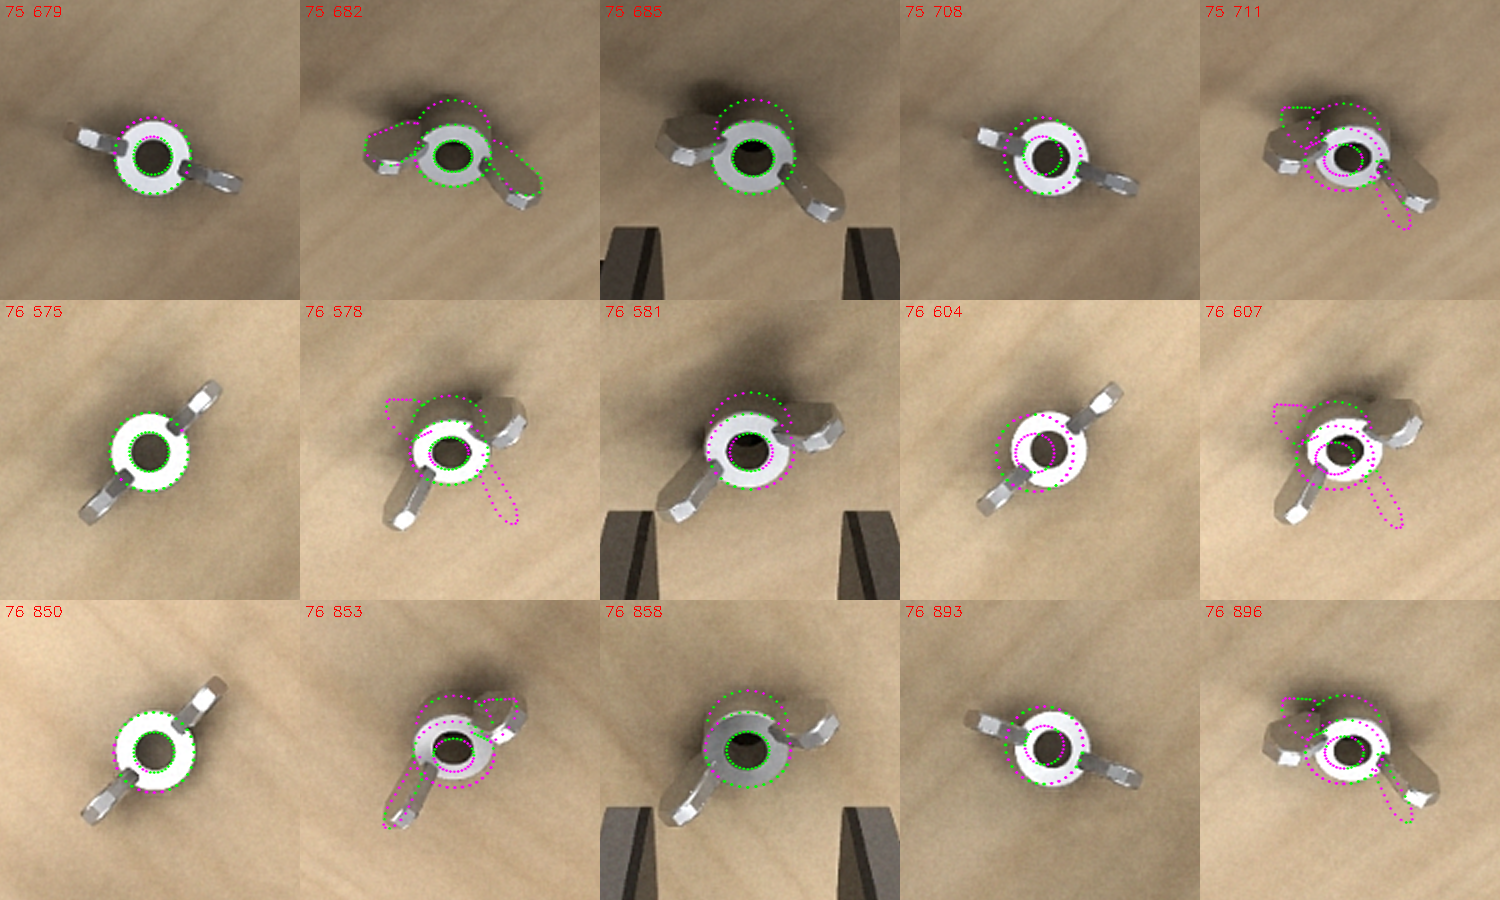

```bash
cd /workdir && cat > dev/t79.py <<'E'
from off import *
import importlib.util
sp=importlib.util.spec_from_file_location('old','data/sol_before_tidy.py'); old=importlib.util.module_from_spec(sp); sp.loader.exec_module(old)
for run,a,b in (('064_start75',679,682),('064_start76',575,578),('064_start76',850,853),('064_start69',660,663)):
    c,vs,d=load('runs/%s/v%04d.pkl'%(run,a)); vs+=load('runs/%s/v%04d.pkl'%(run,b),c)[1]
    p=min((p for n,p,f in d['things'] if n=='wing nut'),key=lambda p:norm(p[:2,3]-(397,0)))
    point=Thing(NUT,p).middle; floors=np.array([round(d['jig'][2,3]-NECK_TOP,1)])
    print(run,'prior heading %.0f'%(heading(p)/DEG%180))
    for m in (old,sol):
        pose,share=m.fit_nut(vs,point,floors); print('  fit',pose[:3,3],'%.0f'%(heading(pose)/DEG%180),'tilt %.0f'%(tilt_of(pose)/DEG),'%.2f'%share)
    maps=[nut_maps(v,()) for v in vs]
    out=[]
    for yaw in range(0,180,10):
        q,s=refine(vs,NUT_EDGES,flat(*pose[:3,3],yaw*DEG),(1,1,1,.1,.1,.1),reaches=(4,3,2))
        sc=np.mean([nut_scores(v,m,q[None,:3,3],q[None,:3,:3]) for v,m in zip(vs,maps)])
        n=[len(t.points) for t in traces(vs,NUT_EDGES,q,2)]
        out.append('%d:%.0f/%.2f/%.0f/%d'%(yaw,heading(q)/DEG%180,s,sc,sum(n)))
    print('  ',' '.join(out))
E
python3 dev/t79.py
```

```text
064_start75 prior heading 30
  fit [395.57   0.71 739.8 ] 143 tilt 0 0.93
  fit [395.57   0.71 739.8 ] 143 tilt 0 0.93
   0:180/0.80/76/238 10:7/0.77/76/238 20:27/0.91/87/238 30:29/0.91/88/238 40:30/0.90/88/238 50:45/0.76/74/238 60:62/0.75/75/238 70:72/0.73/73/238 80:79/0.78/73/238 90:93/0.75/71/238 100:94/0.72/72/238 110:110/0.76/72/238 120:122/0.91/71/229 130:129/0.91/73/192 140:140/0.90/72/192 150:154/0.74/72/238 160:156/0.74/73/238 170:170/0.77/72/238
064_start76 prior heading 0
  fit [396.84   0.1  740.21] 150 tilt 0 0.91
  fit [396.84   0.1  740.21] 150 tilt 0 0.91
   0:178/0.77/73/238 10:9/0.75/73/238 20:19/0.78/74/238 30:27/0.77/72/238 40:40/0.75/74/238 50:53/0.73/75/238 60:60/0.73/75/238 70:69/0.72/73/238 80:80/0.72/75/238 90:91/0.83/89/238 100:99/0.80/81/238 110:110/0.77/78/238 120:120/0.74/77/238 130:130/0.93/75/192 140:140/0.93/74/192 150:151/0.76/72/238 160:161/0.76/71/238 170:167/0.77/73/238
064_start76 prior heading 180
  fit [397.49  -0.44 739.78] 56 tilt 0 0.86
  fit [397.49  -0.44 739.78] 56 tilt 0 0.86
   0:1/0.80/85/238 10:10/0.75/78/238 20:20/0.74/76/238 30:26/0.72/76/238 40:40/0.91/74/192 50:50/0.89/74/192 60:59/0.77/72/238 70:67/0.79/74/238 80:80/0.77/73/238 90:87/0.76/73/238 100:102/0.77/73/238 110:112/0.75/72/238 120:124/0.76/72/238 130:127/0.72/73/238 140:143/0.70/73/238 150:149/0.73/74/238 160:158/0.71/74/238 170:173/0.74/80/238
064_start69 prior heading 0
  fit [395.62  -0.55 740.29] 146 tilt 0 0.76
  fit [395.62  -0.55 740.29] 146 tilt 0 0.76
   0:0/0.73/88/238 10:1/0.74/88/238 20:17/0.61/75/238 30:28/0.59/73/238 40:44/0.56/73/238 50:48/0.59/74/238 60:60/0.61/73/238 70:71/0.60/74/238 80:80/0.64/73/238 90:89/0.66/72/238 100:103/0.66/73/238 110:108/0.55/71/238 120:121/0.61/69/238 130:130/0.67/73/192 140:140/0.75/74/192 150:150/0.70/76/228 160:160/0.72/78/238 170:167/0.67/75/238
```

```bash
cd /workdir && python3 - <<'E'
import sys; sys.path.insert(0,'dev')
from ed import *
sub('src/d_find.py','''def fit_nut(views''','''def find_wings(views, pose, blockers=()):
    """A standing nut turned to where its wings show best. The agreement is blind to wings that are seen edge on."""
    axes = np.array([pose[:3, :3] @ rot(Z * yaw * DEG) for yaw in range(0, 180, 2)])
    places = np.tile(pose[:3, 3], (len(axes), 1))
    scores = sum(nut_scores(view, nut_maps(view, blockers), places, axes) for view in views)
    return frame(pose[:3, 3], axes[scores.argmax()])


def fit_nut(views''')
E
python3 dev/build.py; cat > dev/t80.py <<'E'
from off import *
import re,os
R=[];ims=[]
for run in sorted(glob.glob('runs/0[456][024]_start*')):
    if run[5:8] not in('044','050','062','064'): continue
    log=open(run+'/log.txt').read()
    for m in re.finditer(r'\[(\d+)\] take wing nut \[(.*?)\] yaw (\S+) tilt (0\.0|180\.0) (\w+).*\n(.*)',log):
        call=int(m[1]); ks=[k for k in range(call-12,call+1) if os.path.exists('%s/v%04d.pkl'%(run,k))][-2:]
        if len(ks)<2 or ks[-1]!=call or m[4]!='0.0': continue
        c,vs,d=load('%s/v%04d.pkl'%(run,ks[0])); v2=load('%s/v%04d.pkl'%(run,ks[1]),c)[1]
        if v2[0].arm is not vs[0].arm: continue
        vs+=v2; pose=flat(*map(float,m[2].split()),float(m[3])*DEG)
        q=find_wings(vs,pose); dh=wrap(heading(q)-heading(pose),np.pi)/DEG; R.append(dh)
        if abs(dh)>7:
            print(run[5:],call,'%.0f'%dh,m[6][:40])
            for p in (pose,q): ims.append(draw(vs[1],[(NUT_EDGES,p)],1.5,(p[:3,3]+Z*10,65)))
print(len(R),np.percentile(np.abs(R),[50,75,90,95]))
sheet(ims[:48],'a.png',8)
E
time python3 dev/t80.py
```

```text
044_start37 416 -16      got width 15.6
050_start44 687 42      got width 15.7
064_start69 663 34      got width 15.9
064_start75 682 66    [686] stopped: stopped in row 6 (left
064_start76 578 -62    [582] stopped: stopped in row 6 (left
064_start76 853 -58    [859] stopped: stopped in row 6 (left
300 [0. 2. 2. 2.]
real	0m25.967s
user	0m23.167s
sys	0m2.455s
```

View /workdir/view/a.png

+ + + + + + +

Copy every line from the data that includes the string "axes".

    axes = np.array([pose[:3, :3] @ rot(Z * yaw * DEG) for yaw in range(0, 180, 2)])
    places = np.tile(pose[:3, 3], (len(axes), 1))
    scores = sum(nut_scores(view, nut_maps(view, blockers), places, axes) for view in views)
    return frame(pose[:3, 3], axes[scores.argmax()])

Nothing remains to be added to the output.